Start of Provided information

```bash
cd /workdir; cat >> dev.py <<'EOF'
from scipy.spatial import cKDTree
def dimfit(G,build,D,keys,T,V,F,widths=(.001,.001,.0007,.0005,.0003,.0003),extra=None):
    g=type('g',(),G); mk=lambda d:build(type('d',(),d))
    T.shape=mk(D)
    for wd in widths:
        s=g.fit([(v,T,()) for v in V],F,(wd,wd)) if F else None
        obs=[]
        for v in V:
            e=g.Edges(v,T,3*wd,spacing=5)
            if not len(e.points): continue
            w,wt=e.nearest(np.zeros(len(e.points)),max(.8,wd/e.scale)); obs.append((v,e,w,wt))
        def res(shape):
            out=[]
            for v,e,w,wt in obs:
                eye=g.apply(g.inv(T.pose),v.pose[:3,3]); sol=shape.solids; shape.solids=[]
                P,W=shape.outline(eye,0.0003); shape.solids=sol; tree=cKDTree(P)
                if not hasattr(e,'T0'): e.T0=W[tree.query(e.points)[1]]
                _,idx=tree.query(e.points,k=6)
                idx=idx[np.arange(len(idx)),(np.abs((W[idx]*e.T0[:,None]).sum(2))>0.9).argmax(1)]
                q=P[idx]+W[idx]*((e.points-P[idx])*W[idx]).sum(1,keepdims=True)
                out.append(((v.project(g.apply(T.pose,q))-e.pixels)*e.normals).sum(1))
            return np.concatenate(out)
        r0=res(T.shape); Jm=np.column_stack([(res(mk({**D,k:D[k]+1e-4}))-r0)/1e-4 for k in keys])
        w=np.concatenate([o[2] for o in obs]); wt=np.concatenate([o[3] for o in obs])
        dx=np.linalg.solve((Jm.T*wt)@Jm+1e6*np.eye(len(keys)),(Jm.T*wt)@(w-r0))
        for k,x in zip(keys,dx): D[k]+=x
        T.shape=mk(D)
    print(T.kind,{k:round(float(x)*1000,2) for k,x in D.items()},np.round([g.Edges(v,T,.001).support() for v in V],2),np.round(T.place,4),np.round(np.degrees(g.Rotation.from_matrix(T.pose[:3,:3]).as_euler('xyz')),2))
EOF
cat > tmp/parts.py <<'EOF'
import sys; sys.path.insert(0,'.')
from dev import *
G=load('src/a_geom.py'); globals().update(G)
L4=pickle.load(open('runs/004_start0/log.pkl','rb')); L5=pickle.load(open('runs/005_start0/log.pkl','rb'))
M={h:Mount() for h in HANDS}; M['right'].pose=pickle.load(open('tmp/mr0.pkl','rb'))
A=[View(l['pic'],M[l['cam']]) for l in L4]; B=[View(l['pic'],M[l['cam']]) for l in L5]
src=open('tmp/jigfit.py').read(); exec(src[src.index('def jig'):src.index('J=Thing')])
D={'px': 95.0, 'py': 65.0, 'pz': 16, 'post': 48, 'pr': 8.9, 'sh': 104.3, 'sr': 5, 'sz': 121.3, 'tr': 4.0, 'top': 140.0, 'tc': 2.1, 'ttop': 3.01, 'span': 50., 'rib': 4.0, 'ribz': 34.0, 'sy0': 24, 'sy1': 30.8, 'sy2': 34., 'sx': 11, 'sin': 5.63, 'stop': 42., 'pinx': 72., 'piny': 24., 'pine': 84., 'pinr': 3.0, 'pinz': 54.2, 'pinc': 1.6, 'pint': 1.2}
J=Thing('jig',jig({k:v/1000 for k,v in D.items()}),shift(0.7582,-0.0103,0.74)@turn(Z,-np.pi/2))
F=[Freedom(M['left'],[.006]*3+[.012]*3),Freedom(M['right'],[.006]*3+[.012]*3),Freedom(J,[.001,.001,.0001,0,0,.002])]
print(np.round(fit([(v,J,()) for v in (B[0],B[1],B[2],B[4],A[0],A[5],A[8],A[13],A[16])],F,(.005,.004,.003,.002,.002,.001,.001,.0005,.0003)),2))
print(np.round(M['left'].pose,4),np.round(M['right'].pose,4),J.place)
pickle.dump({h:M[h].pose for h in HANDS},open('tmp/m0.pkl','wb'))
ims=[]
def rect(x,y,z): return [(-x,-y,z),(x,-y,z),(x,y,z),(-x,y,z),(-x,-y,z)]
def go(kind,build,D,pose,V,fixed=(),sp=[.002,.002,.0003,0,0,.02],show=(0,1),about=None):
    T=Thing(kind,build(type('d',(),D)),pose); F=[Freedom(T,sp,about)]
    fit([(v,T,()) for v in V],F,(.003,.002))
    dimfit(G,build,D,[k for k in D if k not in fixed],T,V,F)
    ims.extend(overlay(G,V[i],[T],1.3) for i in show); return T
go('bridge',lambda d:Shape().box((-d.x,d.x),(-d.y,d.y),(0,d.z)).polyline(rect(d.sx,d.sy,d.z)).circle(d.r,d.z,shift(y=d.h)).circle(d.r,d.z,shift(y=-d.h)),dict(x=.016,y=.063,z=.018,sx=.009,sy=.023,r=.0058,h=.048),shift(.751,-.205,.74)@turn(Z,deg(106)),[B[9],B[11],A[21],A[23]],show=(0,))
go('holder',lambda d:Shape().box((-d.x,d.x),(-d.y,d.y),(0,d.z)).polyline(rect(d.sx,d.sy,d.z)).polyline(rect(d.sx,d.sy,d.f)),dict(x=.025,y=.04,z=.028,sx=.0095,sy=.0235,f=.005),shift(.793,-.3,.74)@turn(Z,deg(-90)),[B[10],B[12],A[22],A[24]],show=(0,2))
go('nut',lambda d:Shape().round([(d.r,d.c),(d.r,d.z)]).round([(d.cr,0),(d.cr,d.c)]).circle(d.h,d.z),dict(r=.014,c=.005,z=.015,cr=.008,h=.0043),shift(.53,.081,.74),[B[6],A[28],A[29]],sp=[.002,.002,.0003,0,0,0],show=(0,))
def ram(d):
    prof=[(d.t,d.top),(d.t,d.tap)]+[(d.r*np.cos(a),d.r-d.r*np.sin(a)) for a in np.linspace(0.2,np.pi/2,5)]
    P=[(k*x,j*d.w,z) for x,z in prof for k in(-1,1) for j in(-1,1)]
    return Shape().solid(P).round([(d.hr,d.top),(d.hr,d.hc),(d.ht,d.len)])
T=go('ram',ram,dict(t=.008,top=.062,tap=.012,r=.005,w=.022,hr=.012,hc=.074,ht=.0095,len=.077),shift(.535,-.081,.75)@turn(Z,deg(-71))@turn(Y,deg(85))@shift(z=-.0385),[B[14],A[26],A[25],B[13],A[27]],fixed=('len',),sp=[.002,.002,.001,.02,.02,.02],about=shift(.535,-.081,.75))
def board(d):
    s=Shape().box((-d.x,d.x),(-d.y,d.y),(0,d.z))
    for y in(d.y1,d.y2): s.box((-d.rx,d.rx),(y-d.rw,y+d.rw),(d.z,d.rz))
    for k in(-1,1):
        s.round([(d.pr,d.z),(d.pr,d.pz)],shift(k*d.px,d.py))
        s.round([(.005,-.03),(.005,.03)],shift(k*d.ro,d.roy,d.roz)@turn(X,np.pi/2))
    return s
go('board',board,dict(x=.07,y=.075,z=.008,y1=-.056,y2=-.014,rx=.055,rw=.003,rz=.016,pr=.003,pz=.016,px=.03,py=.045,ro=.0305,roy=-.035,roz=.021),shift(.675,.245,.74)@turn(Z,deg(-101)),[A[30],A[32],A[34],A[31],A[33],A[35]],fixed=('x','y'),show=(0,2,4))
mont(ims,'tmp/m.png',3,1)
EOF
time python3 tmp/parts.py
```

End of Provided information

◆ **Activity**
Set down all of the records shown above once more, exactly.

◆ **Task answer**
```bash
cd /workdir; cat >> dev.py <<'EOF'
from scipy.spatial import cKDTree
def dimfit(G,build,D,keys,T,V,F,widths=(.001,.001,.0007,.0005,.0003,.0003),extra=None):
    g=type('g',(),G); mk=lambda d:build(type('d',(),d))
    T.shape=mk(D)
    for wd in widths:
        s=g.fit([(v,T,()) for v in V],F,(wd,wd)) if F else None
        obs=[]
        for v in V:
            e=g.Edges(v,T,3*wd,spacing=5)
            if not len(e.points): continue
            w,wt=e.nearest(np.zeros(len(e.points)),max(.8,wd/e.scale)); obs.append((v,e,w,wt))
        def res(shape):
            out=[]
            for v,e,w,wt in obs:
                eye=g.apply(g.inv(T.pose),v.pose[:3,3]); sol=shape.solids; shape.solids=[]
                P,W=shape.outline(eye,0.0003); shape.solids=sol; tree=cKDTree(P)
                if not hasattr(e,'T0'): e.T0=W[tree.query(e.points)[1]]
                _,idx=tree.query(e.points,k=6)
                idx=idx[np.arange(len(idx)),(np.abs((W[idx]*e.T0[:,None]).sum(2))>0.9).argmax(1)]
                q=P[idx]+W[idx]*((e.points-P[idx])*W[idx]).sum(1,keepdims=True)
                out.append(((v.project(g.apply(T.pose,q))-e.pixels)*e.normals).sum(1))
            return np.concatenate(out)
        r0=res(T.shape); Jm=np.column_stack([(res(mk({**D,k:D[k]+1e-4}))-r0)/1e-4 for k in keys])
        w=np.concatenate([o[2] for o in obs]); wt=np.concatenate([o[3] for o in obs])
        dx=np.linalg.solve((Jm.T*wt)@Jm+1e6*np.eye(len(keys)),(Jm.T*wt)@(w-r0))
        for k,x in zip(keys,dx): D[k]+=x
        T.shape=mk(D)
    print(T.kind,{k:round(float(x)*1000,2) for k,x in D.items()},np.round([g.Edges(v,T,.001).support() for v in V],2),np.round(T.place,4),np.round(np.degrees(g.Rotation.from_matrix(T.pose[:3,:3]).as_euler('xyz')),2))
EOF
cat > tmp/parts.py <<'EOF'
import sys; sys.path.insert(0,'.')
from dev import *
G=load('src/a_geom.py'); globals().update(G)
L4=pickle.load(open('runs/004_start0/log.pkl','rb')); L5=pickle.load(open('runs/005_start0/log.pkl','rb'))
M={h:Mount() for h in HANDS}; M['right'].pose=pickle.load(open('tmp/mr0.pkl','rb'))
A=[View(l['pic'],M[l['cam']]) for l in L4]; B=[View(l['pic'],M[l['cam']]) for l in L5]
src=open('tmp/jigfit.py').read(); exec(src[src.index('def jig'):src.index('J=Thing')])
D={'px': 95.0, 'py': 65.0, 'pz': 16, 'post': 48, 'pr': 8.9, 'sh': 104.3, 'sr': 5, 'sz': 121.3, 'tr': 4.0, 'top': 140.0, 'tc': 2.1, 'ttop': 3.01, 'span': 50., 'rib': 4.0, 'ribz': 34.0, 'sy0': 24, 'sy1': 30.8, 'sy2': 34., 'sx': 11, 'sin': 5.63, 'stop': 42., 'pinx': 72., 'piny': 24., 'pine': 84., 'pinr': 3.0, 'pinz': 54.2, 'pinc': 1.6, 'pint': 1.2}
J=Thing('jig',jig({k:v/1000 for k,v in D.items()}),shift(0.7582,-0.0103,0.74)@turn(Z,-np.pi/2))
F=[Freedom(M['left'],[.006]*3+[.012]*3),Freedom(M['right'],[.006]*3+[.012]*3),Freedom(J,[.001,.001,.0001,0,0,.002])]
print(np.round(fit([(v,J,()) for v in (B[0],B[1],B[2],B[4],A[0],A[5],A[8],A[13],A[16])],F,(.005,.004,.003,.002,.002,.001,.001,.0005,.0003)),2))
print(np.round(M['left'].pose,4),np.round(M['right'].pose,4),J.place)
pickle.dump({h:M[h].pose for h in HANDS},open('tmp/m0.pkl','wb'))
ims=[]
def rect(x,y,z): return [(-x,-y,z),(x,-y,z),(x,y,z),(-x,y,z),(-x,-y,z)]
def go(kind,build,D,pose,V,fixed=(),sp=[.002,.002,.0003,0,0,.02],show=(0,1),about=None):
    T=Thing(kind,build(type('d',(),D)),pose); F=[Freedom(T,sp,about)]
    fit([(v,T,()) for v in V],F,(.003,.002))
    dimfit(G,build,D,[k for k in D if k not in fixed],T,V,F)
    ims.extend(overlay(G,V[i],[T],1.3) for i in show); return T
go('bridge',lambda d:Shape().box((-d.x,d.x),(-d.y,d.y),(0,d.z)).polyline(rect(d.sx,d.sy,d.z)).circle(d.r,d.z,shift(y=d.h)).circle(d.r,d.z,shift(y=-d.h)),dict(x=.016,y=.063,z=.018,sx=.009,sy=.023,r=.0058,h=.048),shift(.751,-.205,.74)@turn(Z,deg(106)),[B[9],B[11],A[21],A[23]],show=(0,))
go('holder',lambda d:Shape().box((-d.x,d.x),(-d.y,d.y),(0,d.z)).polyline(rect(d.sx,d.sy,d.z)).polyline(rect(d.sx,d.sy,d.f)),dict(x=.025,y=.04,z=.028,sx=.0095,sy=.0235,f=.005),shift(.793,-.3,.74)@turn(Z,deg(-90)),[B[10],B[12],A[22],A[24]],show=(0,2))
go('nut',lambda d:Shape().round([(d.r,d.c),(d.r,d.z)]).round([(d.cr,0),(d.cr,d.c)]).circle(d.h,d.z),dict(r=.014,c=.005,z=.015,cr=.008,h=.0043),shift(.53,.081,.74),[B[6],A[28],A[29]],sp=[.002,.002,.0003,0,0,0],show=(0,))
def ram(d):
    prof=[(d.t,d.top),(d.t,d.tap)]+[(d.r*np.cos(a),d.r-d.r*np.sin(a)) for a in np.linspace(0.2,np.pi/2,5)]
    P=[(k*x,j*d.w,z) for x,z in prof for k in(-1,1) for j in(-1,1)]
    return Shape().solid(P).round([(d.hr,d.top),(d.hr,d.hc),(d.ht,d.len)])
T=go('ram',ram,dict(t=.008,top=.062,tap=.012,r=.005,w=.022,hr=.012,hc=.074,ht=.0095,len=.077),shift(.535,-.081,.75)@turn(Z,deg(-71))@turn(Y,deg(85))@shift(z=-.0385),[B[14],A[26],A[25],B[13],A[27]],fixed=('len',),sp=[.002,.002,.001,.02,.02,.02],about=shift(.535,-.081,.75))
def board(d):
    s=Shape().box((-d.x,d.x),(-d.y,d.y),(0,d.z))
    for y in(d.y1,d.y2): s.box((-d.rx,d.rx),(y-d.rw,y+d.rw),(d.z,d.rz))
    for k in(-1,1):
        s.round([(d.pr,d.z),(d.pr,d.pz)],shift(k*d.px,d.py))
        s.round([(.005,-.03),(.005,.03)],shift(k*d.ro,d.roy,d.roz)@turn(X,np.pi/2))
    return s
go('board',board,dict(x=.07,y=.075,z=.008,y1=-.056,y2=-.014,rx=.055,rw=.003,rz=.016,pr=.003,pz=.016,px=.03,py=.045,ro=.0305,roy=-.035,roz=.021),shift(.675,.245,.74)@turn(Z,deg(-101)),[A[30],A[32],A[34],A[31],A[33],A[35]],fixed=('x','y'),show=(0,2,4))
mont(ims,'tmp/m.png',3,1)
EOF
time python3 tmp/parts.py
```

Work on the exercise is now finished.